ストレーナーとオイルパンを元通りに組み付けします。
その後、一番最初に排出した同量のATFを補充します。
この補充を【初期補充】と言います。
初期補充はドレンアウト方式でATFを1回交換したことと同じです。
補充する新品ATFは決して無駄にはならず、この後の圧送交換によるプレ洗浄前の洗浄効果があります。
初期補充が済みましたので、ランクル200専用圧送交換アタッチメントを装着します。
トルコン太郎のホースをつないで圧送交換の準備完了!
エンジン始動します。
トルコン太郎をつないだ状態でエンジンを始動すると、AT内部に流れているATFが真ん中のモニターへ流れ込んできます。
全量10.4リットルに対し、初期補充は5.5リットル。
ATF約半分の入れ替え後の状態です。
左のボトルは最初に採取した廃油です。
比較すると多少きれいになっているのが確認できますが透明度は低いですね。
街のカー用品店やGSで実施しているような単なるATF交換はここでおしまい。
オイルパン洗浄もしないでしょうから、もっと条件は悪くなるはずです。
それでも、全量の1/3~1/2を新油と入れ替えていますので、ATの変速フィーリングも体感できるほど良くなることがあります。
しかし、残念なことに半年もすれば元通り。
AT洗浄作業を省いていますので新油がすぐに劣化してしまうからです。
ご予算重視で、カー用品店はGSでの交換を選ぶのも自由。
ご予算をしっかりと組んでいただき、ATオイルパン洗浄とストレーナー交換、圧送交換によりATFを新品同様までの入れ替えを選ぶのも自由です。
ATF交換に対して、何をお求めになるのか。
ATのコンディション維持をお求めの場合には、オートサプライ鈴木へご相談ください。
さて、話がそれてしまいましたので作業に戻ります。
オイルパン洗浄・ストレーナー交換後の初期補充が済みATFを循環してAT内部をクリーニングしています。
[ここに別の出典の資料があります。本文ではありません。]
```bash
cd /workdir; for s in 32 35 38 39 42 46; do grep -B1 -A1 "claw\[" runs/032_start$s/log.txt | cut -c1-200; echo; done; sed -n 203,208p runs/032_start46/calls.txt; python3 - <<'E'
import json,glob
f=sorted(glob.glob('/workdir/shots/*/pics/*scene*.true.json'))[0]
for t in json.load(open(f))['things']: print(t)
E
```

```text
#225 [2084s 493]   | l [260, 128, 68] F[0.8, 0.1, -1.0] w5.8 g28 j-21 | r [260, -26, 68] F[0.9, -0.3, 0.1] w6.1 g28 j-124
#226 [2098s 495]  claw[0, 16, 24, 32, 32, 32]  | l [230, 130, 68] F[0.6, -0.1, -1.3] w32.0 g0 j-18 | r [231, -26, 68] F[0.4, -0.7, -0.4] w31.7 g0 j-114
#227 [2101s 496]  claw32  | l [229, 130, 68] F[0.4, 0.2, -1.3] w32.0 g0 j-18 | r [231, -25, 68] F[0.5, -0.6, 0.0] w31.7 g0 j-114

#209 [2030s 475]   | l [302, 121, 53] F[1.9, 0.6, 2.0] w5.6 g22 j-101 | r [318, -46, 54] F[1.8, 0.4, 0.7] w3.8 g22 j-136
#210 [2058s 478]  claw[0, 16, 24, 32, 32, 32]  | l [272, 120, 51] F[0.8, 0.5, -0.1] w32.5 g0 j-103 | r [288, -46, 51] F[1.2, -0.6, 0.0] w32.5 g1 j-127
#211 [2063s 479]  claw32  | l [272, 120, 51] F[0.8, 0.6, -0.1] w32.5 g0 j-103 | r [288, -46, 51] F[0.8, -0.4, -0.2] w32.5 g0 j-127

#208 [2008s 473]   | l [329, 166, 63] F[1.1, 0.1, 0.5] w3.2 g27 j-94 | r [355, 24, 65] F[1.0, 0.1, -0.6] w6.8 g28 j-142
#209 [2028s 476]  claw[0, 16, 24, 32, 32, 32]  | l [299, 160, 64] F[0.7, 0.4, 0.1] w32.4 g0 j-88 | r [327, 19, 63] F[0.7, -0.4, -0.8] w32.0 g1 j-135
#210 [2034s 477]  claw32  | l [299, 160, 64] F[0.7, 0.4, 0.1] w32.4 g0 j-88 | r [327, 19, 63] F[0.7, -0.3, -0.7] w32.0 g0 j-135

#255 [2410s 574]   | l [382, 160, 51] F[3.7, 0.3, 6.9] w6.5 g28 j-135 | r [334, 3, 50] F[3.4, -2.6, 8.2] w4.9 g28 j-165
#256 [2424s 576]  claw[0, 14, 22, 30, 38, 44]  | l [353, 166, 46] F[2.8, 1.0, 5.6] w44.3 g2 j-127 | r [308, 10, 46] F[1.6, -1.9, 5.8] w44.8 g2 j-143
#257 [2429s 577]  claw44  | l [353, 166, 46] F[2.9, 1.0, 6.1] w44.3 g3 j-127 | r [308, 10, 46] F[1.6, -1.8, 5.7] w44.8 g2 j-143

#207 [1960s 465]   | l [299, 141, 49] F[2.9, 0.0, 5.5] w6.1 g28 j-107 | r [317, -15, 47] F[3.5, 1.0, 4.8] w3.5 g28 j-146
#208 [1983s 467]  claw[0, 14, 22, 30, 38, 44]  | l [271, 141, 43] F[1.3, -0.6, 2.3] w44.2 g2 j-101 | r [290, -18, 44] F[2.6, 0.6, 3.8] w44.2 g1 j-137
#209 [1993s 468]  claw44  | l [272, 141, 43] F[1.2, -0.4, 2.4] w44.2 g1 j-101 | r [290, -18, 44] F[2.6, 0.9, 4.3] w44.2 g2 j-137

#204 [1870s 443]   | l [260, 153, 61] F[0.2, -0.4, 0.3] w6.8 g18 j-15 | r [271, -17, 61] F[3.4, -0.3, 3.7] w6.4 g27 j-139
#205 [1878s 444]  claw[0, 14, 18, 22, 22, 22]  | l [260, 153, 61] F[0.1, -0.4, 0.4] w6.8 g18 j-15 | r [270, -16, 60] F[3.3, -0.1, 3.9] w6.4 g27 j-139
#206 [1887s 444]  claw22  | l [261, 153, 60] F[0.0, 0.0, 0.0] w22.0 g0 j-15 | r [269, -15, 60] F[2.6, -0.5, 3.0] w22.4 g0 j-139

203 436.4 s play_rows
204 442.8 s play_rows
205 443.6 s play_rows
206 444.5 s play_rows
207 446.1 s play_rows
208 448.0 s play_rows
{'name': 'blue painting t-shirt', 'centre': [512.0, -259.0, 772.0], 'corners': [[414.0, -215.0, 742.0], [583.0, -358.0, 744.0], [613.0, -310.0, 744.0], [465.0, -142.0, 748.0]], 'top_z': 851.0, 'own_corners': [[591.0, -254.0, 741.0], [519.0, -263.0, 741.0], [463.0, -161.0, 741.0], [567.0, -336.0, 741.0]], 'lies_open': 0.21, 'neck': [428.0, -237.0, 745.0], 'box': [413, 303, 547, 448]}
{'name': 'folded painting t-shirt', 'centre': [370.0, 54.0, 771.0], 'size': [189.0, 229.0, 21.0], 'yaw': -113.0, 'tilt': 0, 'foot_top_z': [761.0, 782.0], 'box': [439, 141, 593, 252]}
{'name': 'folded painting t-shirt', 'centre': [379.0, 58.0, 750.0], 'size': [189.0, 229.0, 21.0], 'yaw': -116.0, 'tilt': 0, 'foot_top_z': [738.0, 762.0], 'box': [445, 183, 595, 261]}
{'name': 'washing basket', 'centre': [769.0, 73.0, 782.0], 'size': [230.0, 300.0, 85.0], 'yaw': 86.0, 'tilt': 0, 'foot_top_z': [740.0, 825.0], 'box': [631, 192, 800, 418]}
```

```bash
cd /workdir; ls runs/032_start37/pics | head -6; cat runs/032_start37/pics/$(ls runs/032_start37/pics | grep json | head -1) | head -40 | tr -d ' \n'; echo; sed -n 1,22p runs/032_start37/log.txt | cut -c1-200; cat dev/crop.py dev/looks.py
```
クリーニングタイム終了後、1回目の圧送交換になります。
弊社でお受けしているATF交換はほとんどの場合で、プレ洗浄と最終交換の2回交換交換コースです。
モニター越しに見えるATFがきれいになるまで交換をすることを目的としているからです。
ただし、走行距離や過去のATF交換履歴により影響を受けますので1台1台異なる状態にあわせてご提案させていただいております。
さて、クリーニングタイムが終了しましたので、プレ洗浄となる1回目の圧送交換を開始します。
トルコン太郎が圧送交換する様子を動画にしましたのでご覧ください。
【注意】動画は音がでます!
プレ洗浄としての圧送交換が終了しました。
先ほどのまでランクル200のAT内部に流れていたATFと新油を一気に全量交換しました。
廃油と比較するとかなりきれいに交換ができました。
この新油がAT内部を循環して汚れを洗い落としていきます。
フラッシングオイルなどの洗浄力が強い方が良いのでは?と思われがちですが、実はATの場合は内部を痛めてしまいますので洗浄にはATFを使用します。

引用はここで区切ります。